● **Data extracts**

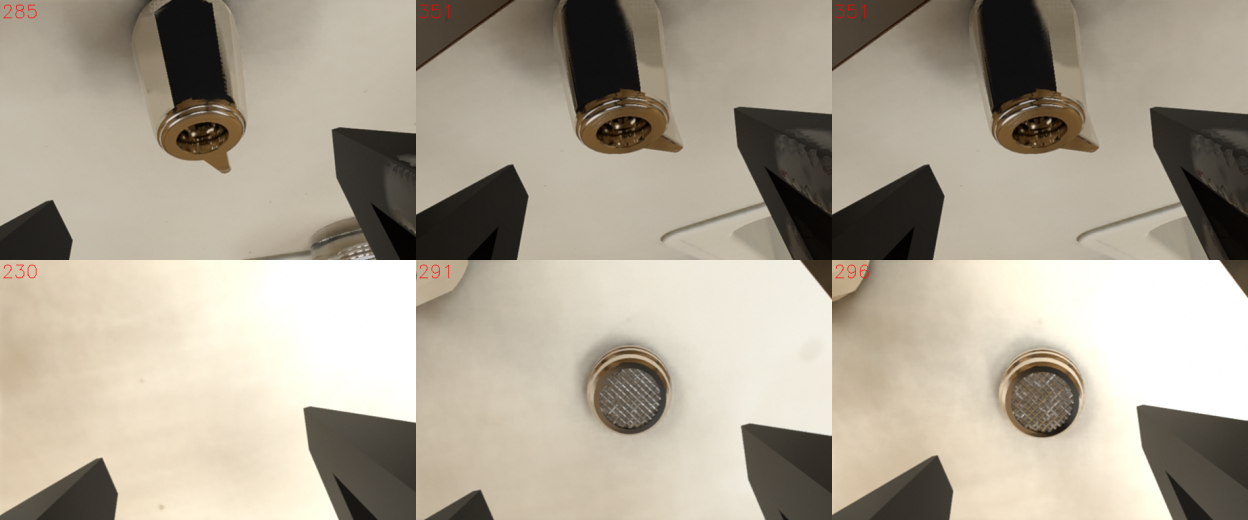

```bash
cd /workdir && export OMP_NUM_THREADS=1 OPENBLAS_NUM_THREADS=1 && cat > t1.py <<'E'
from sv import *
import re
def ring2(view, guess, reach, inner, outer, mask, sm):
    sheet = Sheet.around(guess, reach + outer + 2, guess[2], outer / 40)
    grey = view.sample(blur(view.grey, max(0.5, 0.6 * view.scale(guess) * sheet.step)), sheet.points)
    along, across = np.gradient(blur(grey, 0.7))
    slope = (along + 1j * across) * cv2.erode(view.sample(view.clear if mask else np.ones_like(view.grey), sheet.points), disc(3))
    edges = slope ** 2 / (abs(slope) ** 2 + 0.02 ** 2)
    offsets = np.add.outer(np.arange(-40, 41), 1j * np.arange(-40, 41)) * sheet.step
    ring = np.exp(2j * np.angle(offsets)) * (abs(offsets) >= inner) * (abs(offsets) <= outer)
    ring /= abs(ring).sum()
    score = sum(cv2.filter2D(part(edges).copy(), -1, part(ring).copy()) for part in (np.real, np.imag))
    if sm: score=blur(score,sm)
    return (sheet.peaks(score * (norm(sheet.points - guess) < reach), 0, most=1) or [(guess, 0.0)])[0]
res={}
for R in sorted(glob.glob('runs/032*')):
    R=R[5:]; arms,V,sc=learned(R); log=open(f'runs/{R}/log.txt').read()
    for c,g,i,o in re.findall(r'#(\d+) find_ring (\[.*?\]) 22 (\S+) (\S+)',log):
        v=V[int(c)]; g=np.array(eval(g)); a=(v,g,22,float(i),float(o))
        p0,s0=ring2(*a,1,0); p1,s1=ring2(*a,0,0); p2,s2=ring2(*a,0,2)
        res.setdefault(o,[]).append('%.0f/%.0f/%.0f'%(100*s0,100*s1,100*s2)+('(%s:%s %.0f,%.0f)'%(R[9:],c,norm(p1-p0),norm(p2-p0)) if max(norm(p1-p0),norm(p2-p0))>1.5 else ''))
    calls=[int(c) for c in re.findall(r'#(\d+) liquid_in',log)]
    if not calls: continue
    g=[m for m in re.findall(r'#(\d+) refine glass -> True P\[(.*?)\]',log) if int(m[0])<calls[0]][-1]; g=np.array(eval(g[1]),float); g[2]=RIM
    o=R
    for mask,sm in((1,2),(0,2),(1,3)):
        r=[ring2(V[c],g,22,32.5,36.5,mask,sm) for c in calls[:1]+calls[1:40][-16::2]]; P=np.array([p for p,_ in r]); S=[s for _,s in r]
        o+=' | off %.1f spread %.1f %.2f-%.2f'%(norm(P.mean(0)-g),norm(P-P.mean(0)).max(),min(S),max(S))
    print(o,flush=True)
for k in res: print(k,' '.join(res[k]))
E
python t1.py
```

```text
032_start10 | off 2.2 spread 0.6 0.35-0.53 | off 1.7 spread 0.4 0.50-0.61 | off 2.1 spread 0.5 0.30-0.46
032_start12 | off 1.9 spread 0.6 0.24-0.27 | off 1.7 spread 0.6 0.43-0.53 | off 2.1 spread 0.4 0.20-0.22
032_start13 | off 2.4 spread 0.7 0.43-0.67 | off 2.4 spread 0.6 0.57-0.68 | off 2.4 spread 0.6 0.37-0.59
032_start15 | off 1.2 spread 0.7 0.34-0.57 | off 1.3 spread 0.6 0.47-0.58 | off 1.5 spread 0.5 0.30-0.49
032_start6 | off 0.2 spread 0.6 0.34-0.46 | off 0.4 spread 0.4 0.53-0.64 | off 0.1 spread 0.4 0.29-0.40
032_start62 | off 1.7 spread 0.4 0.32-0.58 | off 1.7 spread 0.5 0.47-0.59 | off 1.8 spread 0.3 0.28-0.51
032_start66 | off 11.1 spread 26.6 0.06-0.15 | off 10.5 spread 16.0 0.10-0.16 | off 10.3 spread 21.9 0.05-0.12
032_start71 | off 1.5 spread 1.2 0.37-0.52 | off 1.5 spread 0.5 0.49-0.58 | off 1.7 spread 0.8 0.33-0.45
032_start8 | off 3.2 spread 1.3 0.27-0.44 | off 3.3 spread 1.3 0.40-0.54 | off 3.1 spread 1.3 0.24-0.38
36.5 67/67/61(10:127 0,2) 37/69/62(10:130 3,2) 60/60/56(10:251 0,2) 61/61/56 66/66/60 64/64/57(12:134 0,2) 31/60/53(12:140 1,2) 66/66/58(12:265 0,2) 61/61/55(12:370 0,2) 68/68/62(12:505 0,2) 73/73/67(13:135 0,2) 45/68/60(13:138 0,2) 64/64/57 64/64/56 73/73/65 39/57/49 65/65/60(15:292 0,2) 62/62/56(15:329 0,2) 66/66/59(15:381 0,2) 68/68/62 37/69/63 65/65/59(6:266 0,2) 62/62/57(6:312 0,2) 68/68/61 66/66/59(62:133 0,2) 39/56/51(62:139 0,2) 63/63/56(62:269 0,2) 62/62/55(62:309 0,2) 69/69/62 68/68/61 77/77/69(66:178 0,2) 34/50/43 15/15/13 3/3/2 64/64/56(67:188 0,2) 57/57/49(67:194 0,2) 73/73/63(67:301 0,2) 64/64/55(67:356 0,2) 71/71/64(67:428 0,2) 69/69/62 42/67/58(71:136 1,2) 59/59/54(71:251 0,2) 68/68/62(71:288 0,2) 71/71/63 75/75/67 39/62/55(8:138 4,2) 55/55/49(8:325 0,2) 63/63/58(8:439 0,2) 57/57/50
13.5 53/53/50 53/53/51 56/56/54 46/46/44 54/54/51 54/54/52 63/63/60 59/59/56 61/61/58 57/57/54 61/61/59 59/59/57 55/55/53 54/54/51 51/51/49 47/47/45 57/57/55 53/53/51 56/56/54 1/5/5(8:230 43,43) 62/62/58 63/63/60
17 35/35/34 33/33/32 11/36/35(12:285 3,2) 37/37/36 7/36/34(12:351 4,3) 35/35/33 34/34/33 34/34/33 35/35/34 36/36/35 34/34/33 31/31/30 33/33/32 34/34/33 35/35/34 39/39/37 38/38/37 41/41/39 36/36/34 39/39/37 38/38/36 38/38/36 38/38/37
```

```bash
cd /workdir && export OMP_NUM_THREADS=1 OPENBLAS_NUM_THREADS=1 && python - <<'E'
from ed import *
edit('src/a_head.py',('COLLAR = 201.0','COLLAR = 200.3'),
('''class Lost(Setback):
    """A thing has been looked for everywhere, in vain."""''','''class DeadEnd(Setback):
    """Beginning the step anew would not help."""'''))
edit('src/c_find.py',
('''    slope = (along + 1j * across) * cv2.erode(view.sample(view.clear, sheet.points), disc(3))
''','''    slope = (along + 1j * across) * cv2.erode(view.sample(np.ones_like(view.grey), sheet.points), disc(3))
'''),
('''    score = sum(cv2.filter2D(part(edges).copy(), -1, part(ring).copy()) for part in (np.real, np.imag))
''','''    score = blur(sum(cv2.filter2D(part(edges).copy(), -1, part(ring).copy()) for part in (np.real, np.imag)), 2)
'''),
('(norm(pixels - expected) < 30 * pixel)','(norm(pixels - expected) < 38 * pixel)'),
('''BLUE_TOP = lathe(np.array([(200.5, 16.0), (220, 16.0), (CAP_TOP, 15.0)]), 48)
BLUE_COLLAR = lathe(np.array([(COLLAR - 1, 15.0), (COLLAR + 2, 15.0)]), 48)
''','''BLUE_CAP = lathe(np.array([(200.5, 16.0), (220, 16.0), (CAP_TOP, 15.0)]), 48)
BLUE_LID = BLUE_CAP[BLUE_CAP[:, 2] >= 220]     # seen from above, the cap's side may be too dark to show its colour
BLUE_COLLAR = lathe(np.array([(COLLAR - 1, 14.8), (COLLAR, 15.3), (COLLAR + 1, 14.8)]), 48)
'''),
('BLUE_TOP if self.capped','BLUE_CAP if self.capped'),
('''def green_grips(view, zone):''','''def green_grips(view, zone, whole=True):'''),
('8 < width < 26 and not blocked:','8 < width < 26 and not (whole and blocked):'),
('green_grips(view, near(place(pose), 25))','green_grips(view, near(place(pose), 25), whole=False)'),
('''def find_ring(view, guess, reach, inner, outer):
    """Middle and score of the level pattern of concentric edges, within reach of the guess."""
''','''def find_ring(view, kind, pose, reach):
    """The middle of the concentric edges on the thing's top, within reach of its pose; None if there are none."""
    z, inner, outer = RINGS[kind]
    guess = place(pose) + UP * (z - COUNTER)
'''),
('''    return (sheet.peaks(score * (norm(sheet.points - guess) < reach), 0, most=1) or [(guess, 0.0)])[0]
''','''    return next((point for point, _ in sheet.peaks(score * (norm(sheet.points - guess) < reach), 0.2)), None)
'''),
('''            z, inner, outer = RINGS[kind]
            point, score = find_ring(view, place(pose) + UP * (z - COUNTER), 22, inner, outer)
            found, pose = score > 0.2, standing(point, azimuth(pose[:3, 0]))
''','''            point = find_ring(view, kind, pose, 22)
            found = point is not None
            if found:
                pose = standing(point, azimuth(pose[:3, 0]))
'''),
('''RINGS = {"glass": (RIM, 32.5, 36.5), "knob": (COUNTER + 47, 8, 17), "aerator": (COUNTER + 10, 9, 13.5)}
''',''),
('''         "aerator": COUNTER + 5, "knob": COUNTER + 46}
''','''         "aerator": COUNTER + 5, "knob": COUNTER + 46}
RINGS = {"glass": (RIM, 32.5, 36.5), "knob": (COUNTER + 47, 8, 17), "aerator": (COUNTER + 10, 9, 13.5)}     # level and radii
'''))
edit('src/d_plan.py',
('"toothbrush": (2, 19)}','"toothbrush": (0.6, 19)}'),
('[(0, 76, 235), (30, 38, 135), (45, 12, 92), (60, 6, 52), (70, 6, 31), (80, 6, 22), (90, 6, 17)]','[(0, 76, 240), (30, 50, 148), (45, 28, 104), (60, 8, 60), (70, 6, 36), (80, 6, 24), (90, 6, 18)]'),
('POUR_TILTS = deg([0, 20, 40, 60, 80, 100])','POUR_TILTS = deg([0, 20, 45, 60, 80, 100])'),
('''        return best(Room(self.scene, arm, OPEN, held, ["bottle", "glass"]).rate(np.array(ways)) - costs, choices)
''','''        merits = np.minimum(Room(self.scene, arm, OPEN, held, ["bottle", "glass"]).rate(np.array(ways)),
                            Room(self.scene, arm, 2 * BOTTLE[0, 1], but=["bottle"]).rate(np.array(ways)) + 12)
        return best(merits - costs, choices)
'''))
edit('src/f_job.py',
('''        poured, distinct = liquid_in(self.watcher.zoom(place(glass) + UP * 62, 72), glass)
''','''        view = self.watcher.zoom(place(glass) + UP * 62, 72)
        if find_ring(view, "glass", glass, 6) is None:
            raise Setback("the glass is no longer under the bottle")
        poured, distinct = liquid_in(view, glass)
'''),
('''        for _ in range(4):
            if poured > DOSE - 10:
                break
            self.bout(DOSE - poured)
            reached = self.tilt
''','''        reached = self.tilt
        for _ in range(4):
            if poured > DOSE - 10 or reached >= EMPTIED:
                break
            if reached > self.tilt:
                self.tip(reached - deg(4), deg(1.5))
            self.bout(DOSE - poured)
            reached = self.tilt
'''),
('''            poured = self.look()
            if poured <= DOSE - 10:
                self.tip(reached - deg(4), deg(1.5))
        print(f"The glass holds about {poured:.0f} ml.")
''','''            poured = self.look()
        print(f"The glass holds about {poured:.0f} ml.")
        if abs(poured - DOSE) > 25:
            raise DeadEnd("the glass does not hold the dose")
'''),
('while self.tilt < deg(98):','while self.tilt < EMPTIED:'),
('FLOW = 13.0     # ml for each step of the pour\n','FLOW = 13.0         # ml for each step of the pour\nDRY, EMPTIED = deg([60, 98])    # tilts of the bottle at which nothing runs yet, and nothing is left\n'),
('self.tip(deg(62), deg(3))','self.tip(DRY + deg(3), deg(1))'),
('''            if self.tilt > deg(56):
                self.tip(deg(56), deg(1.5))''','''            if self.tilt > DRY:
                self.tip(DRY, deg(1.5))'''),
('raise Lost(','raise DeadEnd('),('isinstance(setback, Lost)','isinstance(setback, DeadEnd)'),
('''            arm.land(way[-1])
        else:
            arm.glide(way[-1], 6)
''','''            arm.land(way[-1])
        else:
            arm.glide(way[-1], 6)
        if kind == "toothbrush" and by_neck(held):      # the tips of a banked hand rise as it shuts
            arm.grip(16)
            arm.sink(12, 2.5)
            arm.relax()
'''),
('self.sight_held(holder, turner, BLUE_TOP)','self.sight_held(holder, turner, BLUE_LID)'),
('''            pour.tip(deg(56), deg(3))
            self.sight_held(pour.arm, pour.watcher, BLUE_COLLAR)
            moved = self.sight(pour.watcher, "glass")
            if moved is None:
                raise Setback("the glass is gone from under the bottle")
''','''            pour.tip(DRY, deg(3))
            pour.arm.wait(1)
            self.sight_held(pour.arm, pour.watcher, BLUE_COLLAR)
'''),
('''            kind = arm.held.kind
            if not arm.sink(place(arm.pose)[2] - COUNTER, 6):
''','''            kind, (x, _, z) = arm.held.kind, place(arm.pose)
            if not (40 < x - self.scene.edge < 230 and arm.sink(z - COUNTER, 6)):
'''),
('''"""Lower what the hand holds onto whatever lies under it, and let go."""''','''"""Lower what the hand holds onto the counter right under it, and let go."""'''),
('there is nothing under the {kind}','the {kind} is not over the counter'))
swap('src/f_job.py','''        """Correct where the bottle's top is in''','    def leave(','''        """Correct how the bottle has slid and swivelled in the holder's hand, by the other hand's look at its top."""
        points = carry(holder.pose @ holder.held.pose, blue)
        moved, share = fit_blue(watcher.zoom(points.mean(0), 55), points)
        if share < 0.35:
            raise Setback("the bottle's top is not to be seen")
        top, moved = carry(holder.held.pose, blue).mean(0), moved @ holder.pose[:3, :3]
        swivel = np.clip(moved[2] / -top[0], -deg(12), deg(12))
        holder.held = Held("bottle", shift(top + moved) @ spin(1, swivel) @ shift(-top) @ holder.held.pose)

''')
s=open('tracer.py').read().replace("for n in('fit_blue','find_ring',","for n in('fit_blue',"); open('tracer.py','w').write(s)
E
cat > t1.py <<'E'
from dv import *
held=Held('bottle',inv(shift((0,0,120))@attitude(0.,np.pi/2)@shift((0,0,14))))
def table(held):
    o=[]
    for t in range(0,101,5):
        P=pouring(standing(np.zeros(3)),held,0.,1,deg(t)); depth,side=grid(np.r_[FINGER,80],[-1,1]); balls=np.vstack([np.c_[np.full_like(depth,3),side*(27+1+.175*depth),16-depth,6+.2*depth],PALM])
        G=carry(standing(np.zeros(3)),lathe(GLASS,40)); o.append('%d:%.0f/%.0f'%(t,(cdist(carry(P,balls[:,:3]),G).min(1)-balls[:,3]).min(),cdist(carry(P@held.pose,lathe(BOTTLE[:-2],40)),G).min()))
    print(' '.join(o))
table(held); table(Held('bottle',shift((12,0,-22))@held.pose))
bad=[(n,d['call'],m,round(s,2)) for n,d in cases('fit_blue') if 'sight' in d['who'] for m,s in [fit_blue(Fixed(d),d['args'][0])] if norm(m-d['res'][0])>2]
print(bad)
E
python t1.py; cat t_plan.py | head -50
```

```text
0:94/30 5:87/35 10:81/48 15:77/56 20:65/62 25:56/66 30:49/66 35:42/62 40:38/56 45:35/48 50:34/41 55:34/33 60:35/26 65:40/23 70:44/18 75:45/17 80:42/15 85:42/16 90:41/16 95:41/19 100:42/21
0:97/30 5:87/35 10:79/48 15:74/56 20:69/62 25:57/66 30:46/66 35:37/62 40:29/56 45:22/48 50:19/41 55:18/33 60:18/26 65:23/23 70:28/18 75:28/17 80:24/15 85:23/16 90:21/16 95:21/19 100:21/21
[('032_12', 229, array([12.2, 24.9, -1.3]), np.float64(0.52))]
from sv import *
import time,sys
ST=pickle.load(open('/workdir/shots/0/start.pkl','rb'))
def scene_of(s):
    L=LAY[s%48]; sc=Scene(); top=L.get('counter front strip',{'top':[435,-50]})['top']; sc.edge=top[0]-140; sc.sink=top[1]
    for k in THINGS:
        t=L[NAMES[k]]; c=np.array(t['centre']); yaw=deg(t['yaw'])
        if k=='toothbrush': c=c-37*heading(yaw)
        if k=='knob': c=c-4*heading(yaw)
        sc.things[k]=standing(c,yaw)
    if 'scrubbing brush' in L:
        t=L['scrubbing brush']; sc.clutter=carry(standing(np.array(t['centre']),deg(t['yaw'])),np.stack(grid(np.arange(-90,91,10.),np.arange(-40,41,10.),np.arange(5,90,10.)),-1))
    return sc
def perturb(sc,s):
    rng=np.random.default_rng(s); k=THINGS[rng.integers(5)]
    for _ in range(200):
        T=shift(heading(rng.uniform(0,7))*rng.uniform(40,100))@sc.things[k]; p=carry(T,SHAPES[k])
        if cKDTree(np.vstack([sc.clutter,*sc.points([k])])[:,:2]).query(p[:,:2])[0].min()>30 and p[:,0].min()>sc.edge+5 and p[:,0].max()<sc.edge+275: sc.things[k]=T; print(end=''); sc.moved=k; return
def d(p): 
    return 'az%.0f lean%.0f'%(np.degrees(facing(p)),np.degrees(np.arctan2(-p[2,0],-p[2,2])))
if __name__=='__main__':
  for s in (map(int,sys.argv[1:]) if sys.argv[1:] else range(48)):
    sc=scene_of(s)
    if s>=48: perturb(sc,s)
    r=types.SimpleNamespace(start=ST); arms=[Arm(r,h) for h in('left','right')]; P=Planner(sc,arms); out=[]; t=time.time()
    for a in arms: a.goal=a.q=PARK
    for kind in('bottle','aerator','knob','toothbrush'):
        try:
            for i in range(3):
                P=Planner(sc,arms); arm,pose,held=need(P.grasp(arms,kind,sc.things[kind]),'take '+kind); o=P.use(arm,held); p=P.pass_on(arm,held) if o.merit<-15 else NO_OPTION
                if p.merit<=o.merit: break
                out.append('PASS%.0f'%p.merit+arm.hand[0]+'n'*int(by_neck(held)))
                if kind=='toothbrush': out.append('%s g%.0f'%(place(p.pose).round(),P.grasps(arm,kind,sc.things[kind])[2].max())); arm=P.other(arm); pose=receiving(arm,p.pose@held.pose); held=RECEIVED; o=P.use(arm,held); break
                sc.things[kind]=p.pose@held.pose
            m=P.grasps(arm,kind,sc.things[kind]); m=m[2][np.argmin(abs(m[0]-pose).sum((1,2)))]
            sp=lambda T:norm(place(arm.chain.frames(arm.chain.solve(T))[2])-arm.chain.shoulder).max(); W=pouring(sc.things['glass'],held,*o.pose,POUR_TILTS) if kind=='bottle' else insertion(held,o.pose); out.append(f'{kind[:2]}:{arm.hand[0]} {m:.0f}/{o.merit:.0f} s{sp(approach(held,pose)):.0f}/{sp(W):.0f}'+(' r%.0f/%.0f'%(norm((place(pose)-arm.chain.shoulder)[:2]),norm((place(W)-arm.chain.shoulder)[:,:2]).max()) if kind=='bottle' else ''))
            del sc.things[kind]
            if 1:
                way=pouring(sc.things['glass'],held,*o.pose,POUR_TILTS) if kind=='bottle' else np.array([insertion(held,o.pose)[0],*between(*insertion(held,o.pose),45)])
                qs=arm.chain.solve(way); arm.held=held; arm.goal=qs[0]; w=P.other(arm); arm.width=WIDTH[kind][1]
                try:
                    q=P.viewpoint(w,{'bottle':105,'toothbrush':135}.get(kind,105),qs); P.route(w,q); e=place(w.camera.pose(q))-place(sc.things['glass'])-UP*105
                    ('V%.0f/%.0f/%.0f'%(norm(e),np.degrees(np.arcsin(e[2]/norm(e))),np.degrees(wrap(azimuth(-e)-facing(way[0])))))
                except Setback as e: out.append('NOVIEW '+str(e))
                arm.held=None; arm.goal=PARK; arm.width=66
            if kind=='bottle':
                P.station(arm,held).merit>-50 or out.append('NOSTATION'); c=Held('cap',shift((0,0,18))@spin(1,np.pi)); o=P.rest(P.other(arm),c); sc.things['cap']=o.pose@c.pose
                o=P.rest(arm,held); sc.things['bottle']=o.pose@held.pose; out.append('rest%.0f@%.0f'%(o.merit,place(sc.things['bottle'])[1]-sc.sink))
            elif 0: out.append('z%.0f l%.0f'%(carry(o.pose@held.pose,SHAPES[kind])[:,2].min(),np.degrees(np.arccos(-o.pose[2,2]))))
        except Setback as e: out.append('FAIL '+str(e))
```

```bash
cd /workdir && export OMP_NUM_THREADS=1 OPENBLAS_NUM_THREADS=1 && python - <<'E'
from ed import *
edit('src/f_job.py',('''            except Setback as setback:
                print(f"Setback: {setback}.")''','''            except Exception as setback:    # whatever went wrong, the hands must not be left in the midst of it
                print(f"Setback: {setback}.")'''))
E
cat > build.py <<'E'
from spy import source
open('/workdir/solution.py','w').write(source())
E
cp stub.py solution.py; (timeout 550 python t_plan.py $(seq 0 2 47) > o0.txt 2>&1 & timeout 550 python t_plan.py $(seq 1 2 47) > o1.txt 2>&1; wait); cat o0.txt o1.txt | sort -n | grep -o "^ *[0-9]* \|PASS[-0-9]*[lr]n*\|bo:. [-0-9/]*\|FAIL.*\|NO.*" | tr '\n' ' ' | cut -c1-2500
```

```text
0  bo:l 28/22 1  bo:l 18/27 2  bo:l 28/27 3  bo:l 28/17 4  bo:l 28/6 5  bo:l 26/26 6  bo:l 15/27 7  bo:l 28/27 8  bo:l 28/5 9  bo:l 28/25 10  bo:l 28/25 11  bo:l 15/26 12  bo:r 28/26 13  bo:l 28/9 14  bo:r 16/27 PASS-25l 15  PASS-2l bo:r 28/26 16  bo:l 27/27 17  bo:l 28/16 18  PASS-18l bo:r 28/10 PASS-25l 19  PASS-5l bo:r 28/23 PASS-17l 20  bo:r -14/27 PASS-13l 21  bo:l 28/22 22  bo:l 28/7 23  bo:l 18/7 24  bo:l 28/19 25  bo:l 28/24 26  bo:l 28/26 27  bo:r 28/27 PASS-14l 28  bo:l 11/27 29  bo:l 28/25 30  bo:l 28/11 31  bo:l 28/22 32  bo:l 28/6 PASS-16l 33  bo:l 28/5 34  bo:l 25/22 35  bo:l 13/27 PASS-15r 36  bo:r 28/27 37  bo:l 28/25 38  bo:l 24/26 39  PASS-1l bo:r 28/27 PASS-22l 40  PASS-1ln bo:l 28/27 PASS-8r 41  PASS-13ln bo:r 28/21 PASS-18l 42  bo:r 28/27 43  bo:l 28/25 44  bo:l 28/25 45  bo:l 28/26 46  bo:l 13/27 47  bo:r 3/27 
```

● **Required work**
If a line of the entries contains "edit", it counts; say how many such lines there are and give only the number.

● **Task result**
5